We are in our 40's and have been together 10 years and are planning wedding for 2017. His parents are in their 70's and cannot travel due to medical issues; my parents are younger and are willing and able.
Our thoughts are private ceremony here with only parents and siblings (about 12 of us total), followed by JUST a dinner. No bridal party; semi-casual dress (me: white informal dress with cowboy boots; him: nice jeans, dress shirt, vest), no dancing.
A week later we would like to go north and have the main reception/celebration with my family (about 50-70 guests), immediately followed by honeymoon.
I have read over and over about the etiquette of this, but there is no way with his parents' restrictions to do it all together. We want the first dance, the father/daughter dance, the cake cutting, etc.
I guess what I'm most unsure about is: do we do a vow renewal to help segue into the reception? It won't be a secret that we were officially married the week before; but my family LOVES the ceremonial aspect/traditions and especially loves the parties, so we want to make it the most enjoyable for all involved.

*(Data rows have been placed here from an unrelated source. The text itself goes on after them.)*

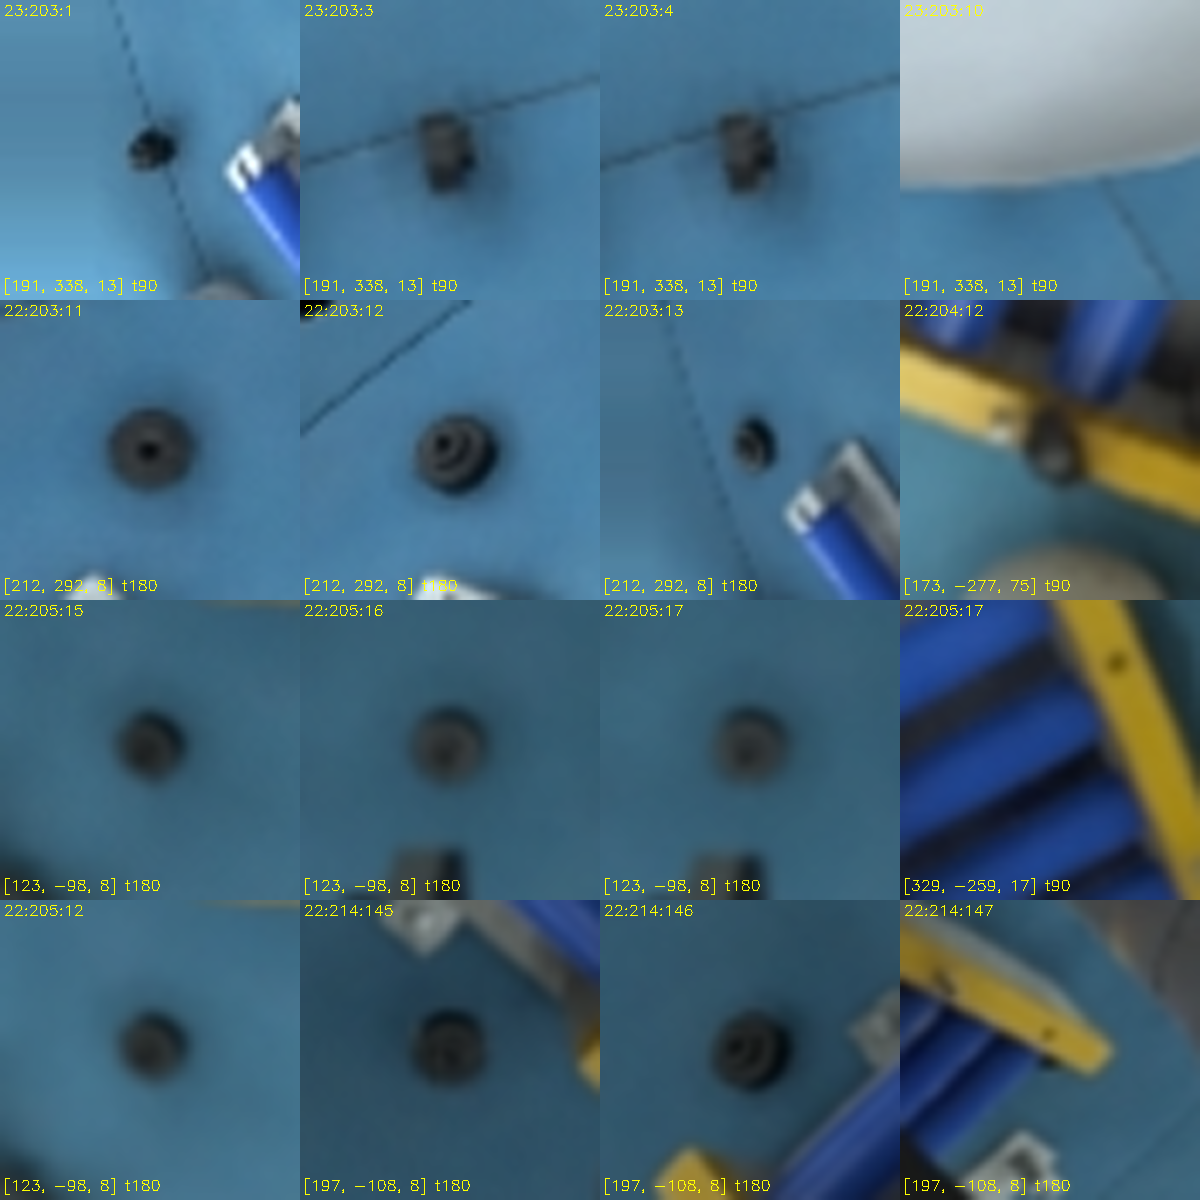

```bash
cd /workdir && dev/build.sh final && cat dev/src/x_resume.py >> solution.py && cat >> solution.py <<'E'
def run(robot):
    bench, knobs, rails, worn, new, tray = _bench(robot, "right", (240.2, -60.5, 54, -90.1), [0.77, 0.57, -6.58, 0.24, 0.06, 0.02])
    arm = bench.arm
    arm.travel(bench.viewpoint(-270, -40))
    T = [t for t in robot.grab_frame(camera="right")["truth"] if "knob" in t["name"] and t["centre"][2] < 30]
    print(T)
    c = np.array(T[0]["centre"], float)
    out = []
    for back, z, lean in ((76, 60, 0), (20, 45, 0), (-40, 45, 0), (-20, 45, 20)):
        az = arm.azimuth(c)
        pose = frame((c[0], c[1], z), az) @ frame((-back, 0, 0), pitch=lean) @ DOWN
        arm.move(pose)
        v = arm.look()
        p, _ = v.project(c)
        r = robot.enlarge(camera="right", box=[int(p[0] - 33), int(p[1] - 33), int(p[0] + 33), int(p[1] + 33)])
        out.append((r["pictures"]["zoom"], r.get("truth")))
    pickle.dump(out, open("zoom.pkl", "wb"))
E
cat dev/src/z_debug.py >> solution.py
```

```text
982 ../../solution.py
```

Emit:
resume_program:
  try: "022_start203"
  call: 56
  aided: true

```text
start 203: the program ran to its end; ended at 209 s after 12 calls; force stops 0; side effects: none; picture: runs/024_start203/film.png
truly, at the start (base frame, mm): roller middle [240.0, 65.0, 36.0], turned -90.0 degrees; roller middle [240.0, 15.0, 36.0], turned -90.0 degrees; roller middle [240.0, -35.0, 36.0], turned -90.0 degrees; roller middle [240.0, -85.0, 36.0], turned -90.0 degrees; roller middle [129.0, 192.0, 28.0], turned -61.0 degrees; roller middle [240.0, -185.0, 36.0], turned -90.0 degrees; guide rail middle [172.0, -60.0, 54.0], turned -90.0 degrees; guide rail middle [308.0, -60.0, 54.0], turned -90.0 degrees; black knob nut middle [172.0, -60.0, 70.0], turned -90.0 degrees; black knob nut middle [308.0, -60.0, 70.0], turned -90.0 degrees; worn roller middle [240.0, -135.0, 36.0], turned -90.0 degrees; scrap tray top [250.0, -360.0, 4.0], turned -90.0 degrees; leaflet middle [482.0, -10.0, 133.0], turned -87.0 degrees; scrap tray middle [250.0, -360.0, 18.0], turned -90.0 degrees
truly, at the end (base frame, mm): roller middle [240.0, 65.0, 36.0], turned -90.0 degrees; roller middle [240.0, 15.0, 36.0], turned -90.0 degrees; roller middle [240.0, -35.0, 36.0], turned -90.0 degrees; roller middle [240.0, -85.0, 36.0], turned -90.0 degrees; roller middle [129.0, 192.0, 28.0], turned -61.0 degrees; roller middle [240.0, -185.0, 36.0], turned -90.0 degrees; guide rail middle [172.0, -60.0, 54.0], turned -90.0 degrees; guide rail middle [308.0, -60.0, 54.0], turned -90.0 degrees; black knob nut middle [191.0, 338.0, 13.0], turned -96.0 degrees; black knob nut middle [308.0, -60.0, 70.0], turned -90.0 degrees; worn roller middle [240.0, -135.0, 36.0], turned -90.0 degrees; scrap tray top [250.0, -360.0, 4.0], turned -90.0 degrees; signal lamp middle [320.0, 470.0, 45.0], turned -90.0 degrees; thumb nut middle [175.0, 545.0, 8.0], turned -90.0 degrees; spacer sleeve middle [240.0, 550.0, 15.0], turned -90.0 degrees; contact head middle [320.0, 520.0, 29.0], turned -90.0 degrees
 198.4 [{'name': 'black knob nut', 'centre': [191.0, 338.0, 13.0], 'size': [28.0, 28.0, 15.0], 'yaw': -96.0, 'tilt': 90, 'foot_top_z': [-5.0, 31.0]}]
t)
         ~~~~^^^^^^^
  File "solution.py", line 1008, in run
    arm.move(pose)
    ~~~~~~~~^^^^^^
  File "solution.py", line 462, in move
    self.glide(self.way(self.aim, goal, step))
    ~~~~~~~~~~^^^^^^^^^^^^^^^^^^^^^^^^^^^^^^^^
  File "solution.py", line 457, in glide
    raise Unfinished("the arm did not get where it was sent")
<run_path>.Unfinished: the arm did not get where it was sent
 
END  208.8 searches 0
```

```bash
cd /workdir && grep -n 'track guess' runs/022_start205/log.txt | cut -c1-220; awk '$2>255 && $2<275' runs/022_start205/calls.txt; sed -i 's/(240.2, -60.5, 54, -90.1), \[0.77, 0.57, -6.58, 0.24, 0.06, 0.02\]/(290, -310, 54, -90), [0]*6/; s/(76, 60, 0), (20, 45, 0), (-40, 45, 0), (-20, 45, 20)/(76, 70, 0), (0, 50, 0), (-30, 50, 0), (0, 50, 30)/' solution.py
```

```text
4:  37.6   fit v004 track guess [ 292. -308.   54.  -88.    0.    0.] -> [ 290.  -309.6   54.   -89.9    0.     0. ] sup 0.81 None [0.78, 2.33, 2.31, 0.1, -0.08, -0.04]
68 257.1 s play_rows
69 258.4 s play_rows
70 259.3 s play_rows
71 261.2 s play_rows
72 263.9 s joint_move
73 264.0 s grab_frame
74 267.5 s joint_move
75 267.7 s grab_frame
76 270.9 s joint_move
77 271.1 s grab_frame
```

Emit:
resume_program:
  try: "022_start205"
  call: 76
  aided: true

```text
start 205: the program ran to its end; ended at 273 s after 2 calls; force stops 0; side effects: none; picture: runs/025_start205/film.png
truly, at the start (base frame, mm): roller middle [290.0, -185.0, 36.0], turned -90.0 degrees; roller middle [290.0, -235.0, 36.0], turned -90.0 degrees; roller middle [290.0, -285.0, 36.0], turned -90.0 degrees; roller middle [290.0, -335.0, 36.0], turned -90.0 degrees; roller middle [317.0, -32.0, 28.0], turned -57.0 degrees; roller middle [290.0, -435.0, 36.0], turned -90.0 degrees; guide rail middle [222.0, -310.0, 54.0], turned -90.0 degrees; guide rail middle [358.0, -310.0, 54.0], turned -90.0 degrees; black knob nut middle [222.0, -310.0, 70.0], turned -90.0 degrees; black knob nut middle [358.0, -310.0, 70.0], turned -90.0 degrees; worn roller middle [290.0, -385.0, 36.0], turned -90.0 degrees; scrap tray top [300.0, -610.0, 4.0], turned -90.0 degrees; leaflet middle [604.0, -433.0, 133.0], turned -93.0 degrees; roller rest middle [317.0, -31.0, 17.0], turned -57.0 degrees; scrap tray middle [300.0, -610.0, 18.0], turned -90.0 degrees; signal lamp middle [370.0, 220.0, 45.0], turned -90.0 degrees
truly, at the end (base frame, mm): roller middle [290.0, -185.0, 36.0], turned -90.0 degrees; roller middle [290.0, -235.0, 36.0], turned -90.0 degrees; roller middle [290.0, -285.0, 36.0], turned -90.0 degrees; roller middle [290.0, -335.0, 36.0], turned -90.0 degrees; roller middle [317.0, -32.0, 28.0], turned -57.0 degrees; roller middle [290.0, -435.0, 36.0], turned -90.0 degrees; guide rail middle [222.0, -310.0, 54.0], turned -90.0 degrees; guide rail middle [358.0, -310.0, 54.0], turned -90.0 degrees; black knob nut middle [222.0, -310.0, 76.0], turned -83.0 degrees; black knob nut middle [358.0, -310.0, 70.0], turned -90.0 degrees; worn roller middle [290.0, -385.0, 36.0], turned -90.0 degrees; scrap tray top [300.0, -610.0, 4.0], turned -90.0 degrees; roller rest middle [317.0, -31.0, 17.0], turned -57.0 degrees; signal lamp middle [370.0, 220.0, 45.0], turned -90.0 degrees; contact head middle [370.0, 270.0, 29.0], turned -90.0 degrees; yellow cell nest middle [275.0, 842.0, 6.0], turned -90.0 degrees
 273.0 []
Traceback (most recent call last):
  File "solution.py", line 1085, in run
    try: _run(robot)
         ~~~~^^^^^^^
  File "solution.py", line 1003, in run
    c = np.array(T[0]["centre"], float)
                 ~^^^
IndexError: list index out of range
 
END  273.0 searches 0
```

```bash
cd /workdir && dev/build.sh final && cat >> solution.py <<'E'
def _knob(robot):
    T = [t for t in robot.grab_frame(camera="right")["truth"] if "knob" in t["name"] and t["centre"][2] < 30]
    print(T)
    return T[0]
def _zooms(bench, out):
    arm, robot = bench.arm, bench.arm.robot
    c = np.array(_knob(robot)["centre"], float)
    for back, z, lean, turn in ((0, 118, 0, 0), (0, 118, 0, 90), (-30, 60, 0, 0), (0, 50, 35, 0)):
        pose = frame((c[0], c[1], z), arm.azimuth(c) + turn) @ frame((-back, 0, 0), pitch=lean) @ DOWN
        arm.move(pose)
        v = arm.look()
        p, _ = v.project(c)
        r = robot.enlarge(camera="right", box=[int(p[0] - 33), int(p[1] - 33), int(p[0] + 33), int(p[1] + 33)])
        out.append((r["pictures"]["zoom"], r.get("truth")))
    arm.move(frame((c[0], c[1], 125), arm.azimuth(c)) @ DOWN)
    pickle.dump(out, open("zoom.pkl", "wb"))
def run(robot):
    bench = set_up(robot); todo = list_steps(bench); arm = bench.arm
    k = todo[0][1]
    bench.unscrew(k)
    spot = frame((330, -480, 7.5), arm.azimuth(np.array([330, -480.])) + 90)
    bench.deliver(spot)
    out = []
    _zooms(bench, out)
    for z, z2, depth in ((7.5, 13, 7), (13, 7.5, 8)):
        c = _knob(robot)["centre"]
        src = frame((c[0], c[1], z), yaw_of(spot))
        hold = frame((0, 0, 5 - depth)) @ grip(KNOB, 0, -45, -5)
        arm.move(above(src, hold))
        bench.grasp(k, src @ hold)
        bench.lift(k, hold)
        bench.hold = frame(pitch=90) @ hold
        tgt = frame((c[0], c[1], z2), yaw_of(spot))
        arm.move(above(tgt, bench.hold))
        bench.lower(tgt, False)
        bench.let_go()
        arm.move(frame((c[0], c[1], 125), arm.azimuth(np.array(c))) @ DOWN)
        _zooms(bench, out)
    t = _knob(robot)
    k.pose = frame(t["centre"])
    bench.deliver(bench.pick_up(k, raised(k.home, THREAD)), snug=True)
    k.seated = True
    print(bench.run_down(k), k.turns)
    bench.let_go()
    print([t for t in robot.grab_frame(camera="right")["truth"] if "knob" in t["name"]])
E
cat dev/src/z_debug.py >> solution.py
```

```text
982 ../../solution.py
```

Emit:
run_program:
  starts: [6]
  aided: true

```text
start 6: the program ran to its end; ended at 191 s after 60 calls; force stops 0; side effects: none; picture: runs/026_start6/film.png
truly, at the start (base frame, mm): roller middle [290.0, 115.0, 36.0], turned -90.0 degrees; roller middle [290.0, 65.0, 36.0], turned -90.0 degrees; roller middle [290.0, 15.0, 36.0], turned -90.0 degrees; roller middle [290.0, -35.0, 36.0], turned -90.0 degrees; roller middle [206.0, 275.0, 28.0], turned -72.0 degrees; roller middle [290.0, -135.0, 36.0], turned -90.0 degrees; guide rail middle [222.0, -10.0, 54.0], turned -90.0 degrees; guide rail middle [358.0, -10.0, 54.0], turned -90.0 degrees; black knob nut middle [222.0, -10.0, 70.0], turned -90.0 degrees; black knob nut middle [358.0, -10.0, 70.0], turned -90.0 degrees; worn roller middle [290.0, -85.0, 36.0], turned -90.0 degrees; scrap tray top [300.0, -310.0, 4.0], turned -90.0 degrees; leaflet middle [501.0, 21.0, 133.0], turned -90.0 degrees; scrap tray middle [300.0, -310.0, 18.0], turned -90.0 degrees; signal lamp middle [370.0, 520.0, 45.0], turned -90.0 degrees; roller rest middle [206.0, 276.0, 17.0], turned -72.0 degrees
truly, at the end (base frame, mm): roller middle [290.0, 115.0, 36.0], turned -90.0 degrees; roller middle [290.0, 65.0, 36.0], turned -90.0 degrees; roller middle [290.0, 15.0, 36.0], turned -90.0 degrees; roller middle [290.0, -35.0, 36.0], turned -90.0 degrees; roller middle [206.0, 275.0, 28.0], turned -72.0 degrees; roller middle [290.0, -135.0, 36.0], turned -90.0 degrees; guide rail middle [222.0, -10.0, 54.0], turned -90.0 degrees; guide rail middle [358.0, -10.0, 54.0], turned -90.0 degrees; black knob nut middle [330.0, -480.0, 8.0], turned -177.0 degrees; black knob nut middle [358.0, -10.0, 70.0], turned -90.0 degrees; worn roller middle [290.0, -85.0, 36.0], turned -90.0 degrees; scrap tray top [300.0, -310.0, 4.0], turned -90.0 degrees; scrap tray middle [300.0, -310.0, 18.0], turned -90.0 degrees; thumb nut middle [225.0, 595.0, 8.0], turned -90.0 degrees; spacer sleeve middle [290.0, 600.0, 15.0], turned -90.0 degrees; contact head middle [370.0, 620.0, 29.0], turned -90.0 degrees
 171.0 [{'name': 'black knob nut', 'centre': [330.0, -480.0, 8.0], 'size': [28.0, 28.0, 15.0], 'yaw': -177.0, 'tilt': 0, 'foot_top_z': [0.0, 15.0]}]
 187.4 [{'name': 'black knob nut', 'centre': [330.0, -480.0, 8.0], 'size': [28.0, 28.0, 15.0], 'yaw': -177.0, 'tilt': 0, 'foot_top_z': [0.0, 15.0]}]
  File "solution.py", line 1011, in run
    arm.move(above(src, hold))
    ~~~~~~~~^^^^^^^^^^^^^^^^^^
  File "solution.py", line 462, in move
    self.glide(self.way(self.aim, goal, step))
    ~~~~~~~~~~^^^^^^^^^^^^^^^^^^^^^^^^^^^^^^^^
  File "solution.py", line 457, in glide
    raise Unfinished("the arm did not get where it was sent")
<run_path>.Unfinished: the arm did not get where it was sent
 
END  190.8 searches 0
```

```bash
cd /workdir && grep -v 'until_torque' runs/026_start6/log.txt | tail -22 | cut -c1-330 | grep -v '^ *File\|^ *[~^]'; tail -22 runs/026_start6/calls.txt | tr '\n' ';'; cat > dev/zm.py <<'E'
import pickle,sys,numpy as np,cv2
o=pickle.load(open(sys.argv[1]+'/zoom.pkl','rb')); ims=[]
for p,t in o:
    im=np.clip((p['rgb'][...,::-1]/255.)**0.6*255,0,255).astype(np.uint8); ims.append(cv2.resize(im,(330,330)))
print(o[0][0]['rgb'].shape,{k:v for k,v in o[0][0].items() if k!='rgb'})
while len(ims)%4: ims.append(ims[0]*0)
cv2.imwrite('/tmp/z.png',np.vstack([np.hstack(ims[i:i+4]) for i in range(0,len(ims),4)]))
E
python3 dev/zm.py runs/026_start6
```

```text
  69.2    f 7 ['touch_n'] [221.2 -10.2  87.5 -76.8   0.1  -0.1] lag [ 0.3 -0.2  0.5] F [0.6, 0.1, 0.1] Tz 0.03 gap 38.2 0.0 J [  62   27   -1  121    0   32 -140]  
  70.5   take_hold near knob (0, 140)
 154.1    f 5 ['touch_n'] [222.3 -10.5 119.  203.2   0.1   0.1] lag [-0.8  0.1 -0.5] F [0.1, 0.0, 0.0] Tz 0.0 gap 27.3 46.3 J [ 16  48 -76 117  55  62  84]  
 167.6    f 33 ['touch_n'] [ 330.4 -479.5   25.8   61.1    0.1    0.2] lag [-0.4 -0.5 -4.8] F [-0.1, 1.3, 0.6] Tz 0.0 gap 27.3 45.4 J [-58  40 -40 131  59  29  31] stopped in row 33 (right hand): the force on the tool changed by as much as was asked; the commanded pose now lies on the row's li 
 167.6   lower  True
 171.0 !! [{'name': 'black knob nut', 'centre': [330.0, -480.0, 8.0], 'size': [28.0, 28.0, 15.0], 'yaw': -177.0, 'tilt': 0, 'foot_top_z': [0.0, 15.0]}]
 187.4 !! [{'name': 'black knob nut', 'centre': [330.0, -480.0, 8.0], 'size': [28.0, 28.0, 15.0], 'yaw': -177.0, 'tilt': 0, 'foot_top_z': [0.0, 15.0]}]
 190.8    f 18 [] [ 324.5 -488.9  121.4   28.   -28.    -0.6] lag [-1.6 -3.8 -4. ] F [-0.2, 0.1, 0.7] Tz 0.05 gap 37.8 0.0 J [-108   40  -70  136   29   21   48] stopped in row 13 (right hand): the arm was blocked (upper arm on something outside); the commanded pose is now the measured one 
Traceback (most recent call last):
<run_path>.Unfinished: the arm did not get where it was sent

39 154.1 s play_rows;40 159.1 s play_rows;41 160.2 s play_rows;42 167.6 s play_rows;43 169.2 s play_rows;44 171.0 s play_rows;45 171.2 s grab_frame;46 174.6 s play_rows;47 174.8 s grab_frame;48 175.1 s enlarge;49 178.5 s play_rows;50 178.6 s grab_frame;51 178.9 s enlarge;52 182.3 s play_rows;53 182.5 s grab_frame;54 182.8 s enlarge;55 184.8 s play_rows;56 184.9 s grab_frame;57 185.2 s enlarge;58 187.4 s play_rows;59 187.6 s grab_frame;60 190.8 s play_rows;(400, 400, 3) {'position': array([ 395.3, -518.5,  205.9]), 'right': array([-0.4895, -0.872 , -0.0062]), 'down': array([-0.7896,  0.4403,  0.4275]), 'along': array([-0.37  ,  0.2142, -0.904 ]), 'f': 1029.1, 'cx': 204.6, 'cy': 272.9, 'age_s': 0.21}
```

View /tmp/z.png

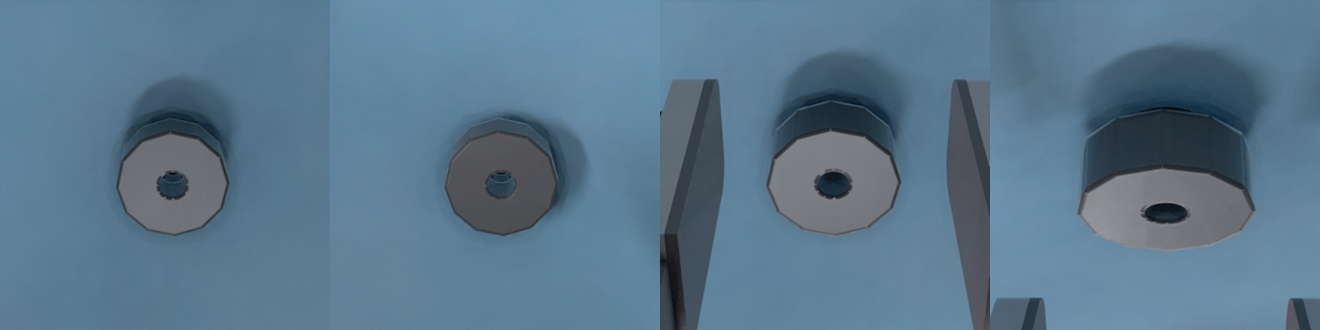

Re: private ceremony in one state/reception in another

  • I mean, technically, it's not a wedding reception, and really just a party.  You could still dance with your husband--even a spotlight dance, I think, would be fine.  But it's not your first dance.  You also can dance with your father--but I wouldn't make that a spotlight dance.

    You can have cake.  Cake is always good at any party.  No one will object to cake.  I don't even see a big deal with cutting it either.  I would just make sure to stay away from things like bouquet toss, garter toss, and anything else that makes it seem like you guys are a new bride and groom.  Because you won't be.

    And honestly, that's what this comes down to.  Celebrating your marriage at the party is fine.  But you have to realize you'll no longer be bride and groom, so you can't act like you are.  

    I would NOT do a vow renewal so soon.  Vow renewals should be done on milestone anniversaries.  A vow renewal soon after marriage is just weird and hokey.  Just make it a party celebrating your new marriage.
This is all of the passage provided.